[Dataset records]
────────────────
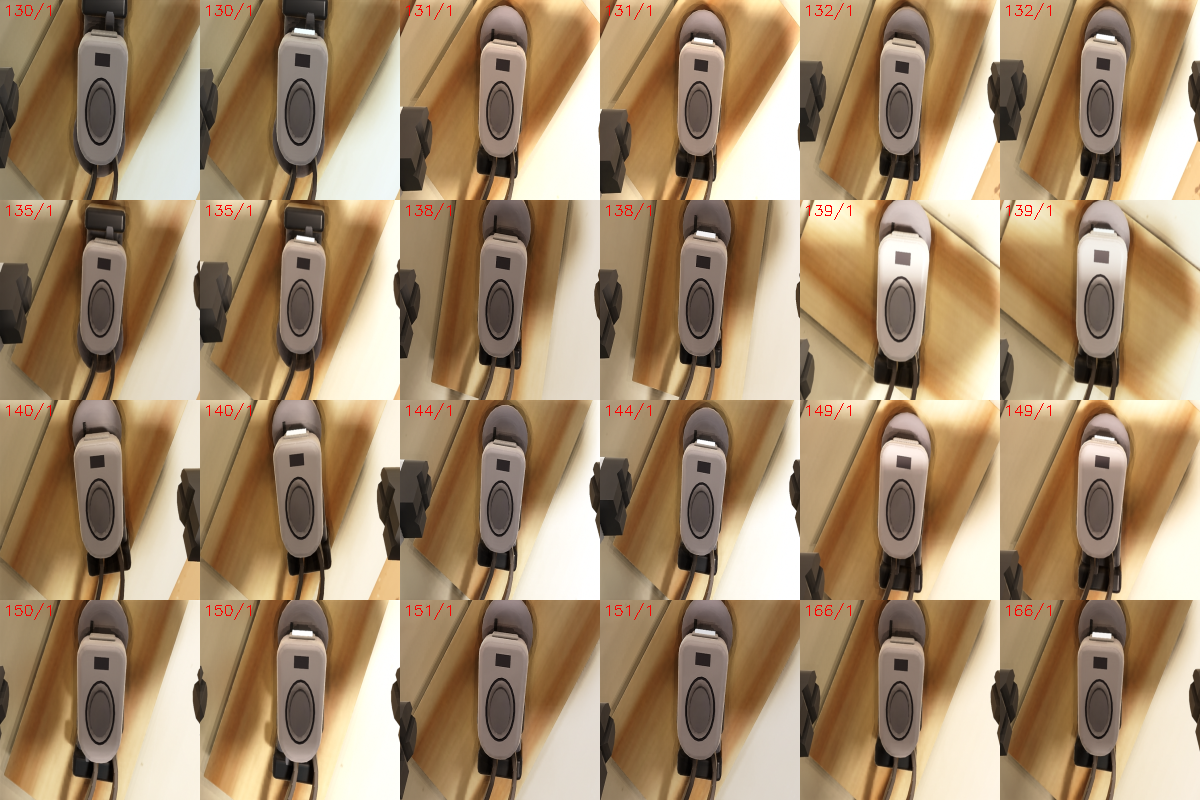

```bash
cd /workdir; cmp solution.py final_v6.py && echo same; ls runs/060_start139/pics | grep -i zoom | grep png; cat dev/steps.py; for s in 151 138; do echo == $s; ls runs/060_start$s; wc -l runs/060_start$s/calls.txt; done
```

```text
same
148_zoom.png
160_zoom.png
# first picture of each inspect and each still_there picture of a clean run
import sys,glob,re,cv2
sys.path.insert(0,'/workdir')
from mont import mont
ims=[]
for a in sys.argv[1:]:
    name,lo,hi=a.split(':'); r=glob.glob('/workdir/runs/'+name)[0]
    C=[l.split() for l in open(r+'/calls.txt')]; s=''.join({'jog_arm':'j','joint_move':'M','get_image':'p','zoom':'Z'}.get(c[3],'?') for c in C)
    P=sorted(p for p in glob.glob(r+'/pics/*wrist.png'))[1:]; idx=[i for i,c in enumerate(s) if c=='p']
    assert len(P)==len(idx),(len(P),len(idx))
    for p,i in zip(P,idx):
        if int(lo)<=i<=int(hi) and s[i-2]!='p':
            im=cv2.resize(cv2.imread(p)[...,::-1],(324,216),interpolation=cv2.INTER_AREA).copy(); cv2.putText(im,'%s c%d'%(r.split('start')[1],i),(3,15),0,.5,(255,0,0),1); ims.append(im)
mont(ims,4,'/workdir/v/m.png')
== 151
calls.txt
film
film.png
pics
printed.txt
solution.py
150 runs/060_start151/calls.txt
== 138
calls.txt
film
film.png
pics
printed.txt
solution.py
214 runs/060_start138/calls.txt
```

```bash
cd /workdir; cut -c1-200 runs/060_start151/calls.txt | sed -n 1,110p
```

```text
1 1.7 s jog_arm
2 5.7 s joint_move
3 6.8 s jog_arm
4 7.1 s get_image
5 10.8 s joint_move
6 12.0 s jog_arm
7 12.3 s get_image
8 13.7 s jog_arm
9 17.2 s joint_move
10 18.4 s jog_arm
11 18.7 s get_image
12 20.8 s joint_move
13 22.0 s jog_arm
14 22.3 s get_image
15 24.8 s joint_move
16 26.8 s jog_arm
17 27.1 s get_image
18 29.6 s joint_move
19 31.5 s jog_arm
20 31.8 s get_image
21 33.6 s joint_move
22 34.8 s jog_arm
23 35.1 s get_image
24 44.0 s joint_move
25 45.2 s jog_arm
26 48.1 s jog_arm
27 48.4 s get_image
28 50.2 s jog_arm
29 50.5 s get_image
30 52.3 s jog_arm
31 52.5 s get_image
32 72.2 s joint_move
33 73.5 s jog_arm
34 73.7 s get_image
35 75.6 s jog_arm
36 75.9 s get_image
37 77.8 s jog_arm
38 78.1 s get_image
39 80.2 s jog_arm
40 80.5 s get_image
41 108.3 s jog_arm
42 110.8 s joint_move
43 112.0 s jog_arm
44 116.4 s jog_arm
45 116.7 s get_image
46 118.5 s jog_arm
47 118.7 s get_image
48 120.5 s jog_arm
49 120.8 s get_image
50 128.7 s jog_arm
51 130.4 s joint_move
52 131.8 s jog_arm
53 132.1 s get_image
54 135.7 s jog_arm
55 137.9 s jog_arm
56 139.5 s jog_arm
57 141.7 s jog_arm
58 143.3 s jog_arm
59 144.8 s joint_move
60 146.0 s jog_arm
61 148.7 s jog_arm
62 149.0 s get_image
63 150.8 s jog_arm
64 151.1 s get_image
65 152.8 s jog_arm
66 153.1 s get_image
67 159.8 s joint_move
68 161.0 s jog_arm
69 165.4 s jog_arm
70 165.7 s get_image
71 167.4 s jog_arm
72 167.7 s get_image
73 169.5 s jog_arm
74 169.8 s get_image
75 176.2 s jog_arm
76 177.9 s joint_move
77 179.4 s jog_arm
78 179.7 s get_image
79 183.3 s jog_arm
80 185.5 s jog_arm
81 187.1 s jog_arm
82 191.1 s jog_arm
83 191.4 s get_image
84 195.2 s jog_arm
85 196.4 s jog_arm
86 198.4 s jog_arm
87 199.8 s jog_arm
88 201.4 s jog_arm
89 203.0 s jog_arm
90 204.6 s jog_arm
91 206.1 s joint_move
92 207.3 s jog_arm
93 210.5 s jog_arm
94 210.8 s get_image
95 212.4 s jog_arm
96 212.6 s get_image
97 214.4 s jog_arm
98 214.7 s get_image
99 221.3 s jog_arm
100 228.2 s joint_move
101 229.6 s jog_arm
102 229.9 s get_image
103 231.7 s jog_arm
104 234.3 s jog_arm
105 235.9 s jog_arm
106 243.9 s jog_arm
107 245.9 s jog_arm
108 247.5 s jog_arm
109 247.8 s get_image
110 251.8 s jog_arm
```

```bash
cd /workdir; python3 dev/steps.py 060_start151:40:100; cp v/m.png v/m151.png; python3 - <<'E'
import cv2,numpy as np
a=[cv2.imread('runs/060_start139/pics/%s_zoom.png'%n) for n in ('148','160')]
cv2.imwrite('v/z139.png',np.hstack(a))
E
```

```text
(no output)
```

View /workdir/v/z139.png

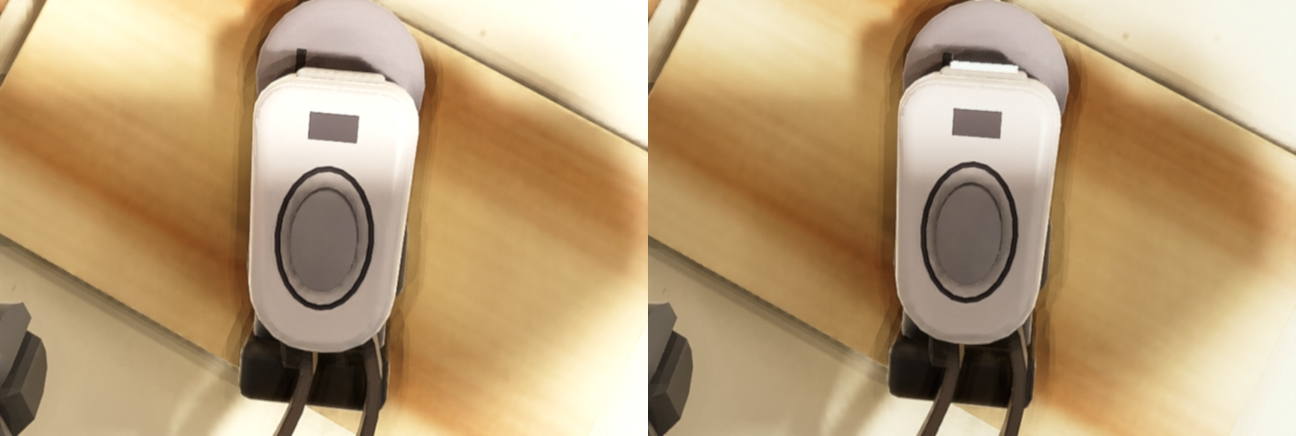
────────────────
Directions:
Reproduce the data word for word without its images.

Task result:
```bash
cd /workdir; cmp solution.py final_v6.py && echo same; ls runs/060_start139/pics | grep -i zoom | grep png; cat dev/steps.py; for s in 151 138; do echo == $s; ls runs/060_start$s; wc -l runs/060_start$s/calls.txt; done
```

```text
same
148_zoom.png
160_zoom.png
# first picture of each inspect and each still_there picture of a clean run
import sys,glob,re,cv2
sys.path.insert(0,'/workdir')
from mont import mont
ims=[]
for a in sys.argv[1:]:
    name,lo,hi=a.split(':'); r=glob.glob('/workdir/runs/'+name)[0]
    C=[l.split() for l in open(r+'/calls.txt')]; s=''.join({'jog_arm':'j','joint_move':'M','get_image':'p','zoom':'Z'}.get(c[3],'?') for c in C)
    P=sorted(p for p in glob.glob(r+'/pics/*wrist.png'))[1:]; idx=[i for i,c in enumerate(s) if c=='p']
    assert len(P)==len(idx),(len(P),len(idx))
    for p,i in zip(P,idx):
        if int(lo)<=i<=int(hi) and s[i-2]!='p':
            im=cv2.resize(cv2.imread(p)[...,::-1],(324,216),interpolation=cv2.INTER_AREA).copy(); cv2.putText(im,'%s c%d'%(r.split('start')[1],i),(3,15),0,.5,(255,0,0),1); ims.append(im)
mont(ims,4,'/workdir/v/m.png')
== 151
calls.txt
film
film.png
pics
printed.txt
solution.py
150 runs/060_start151/calls.txt
== 138
calls.txt
film
film.png
pics
printed.txt
solution.py
214 runs/060_start138/calls.txt
```

```bash
cd /workdir; cut -c1-200 runs/060_start151/calls.txt | sed -n 1,110p
```

```text
1 1.7 s jog_arm
2 5.7 s joint_move
3 6.8 s jog_arm
4 7.1 s get_image
5 10.8 s joint_move
6 12.0 s jog_arm
7 12.3 s get_image
8 13.7 s jog_arm
9 17.2 s joint_move
10 18.4 s jog_arm
11 18.7 s get_image
12 20.8 s joint_move
13 22.0 s jog_arm
14 22.3 s get_image
15 24.8 s joint_move
16 26.8 s jog_arm
17 27.1 s get_image
18 29.6 s joint_move
19 31.5 s jog_arm
20 31.8 s get_image
21 33.6 s joint_move
22 34.8 s jog_arm
23 35.1 s get_image
24 44.0 s joint_move
25 45.2 s jog_arm
26 48.1 s jog_arm
27 48.4 s get_image
28 50.2 s jog_arm
29 50.5 s get_image
30 52.3 s jog_arm
31 52.5 s get_image
32 72.2 s joint_move
33 73.5 s jog_arm
34 73.7 s get_image
35 75.6 s jog_arm
36 75.9 s get_image
37 77.8 s jog_arm
38 78.1 s get_image
39 80.2 s jog_arm
40 80.5 s get_image
41 108.3 s jog_arm
42 110.8 s joint_move
43 112.0 s jog_arm
44 116.4 s jog_arm
45 116.7 s get_image
46 118.5 s jog_arm
47 118.7 s get_image
48 120.5 s jog_arm
49 120.8 s get_image
50 128.7 s jog_arm
51 130.4 s joint_move
52 131.8 s jog_arm
53 132.1 s get_image
54 135.7 s jog_arm
55 137.9 s jog_arm
56 139.5 s jog_arm
57 141.7 s jog_arm
58 143.3 s jog_arm
59 144.8 s joint_move
60 146.0 s jog_arm
61 148.7 s jog_arm
62 149.0 s get_image
63 150.8 s jog_arm
64 151.1 s get_image
65 152.8 s jog_arm
66 153.1 s get_image
67 159.8 s joint_move
68 161.0 s jog_arm
69 165.4 s jog_arm
70 165.7 s get_image
71 167.4 s jog_arm
72 167.7 s get_image
73 169.5 s jog_arm
74 169.8 s get_image
75 176.2 s jog_arm
76 177.9 s joint_move
77 179.4 s jog_arm
78 179.7 s get_image
79 183.3 s jog_arm
80 185.5 s jog_arm
81 187.1 s jog_arm
82 191.1 s jog_arm
83 191.4 s get_image
84 195.2 s jog_arm
85 196.4 s jog_arm
86 198.4 s jog_arm
87 199.8 s jog_arm
88 201.4 s jog_arm
89 203.0 s jog_arm
90 204.6 s jog_arm
91 206.1 s joint_move
92 207.3 s jog_arm
93 210.5 s jog_arm
94 210.8 s get_image
95 212.4 s jog_arm
96 212.6 s get_image
97 214.4 s jog_arm
98 214.7 s get_image
99 221.3 s jog_arm
100 228.2 s joint_move
101 229.6 s jog_arm
102 229.9 s get_image
103 231.7 s jog_arm
104 234.3 s jog_arm
105 235.9 s jog_arm
106 243.9 s jog_arm
107 245.9 s jog_arm
108 247.5 s jog_arm
109 247.8 s get_image
110 251.8 s jog_arm
```

```bash
cd /workdir; python3 dev/steps.py 060_start151:40:100; cp v/m.png v/m151.png; python3 - <<'E'
import cv2,numpy as np
a=[cv2.imread('runs/060_start139/pics/%s_zoom.png'%n) for n in ('148','160')]
cv2.imwrite('v/z139.png',np.hstack(a))
E
```

```text
(no output)
```

View /workdir/v/z139.png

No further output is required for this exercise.